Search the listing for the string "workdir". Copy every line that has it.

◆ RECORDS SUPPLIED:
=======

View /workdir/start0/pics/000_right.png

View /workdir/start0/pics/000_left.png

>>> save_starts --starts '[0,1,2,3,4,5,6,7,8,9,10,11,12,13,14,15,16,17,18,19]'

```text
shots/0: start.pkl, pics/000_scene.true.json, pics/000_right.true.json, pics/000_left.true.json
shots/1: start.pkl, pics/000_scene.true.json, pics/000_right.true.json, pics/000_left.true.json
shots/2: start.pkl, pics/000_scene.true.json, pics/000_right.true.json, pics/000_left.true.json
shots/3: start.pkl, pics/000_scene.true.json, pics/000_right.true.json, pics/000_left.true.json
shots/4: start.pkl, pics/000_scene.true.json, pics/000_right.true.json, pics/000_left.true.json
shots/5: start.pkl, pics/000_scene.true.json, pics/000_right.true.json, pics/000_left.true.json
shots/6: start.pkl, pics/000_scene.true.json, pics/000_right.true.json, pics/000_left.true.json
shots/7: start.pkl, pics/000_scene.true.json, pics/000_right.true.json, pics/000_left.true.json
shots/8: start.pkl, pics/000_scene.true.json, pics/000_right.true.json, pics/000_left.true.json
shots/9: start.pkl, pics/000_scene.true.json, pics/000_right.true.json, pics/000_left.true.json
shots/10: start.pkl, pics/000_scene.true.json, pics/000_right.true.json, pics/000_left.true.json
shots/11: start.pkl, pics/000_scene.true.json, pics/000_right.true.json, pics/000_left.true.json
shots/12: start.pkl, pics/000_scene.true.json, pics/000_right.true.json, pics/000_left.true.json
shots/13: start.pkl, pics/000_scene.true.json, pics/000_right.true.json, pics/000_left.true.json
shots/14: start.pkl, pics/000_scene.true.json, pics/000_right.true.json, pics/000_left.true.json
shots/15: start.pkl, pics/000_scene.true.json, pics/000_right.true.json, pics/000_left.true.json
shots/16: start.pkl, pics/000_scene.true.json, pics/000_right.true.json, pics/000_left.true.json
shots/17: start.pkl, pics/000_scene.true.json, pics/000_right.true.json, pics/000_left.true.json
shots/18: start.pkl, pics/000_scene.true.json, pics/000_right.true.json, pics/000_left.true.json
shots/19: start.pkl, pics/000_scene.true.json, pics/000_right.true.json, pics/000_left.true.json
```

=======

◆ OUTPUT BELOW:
View /workdir/start0/pics/000_right.png
View /workdir/start0/pics/000_left.png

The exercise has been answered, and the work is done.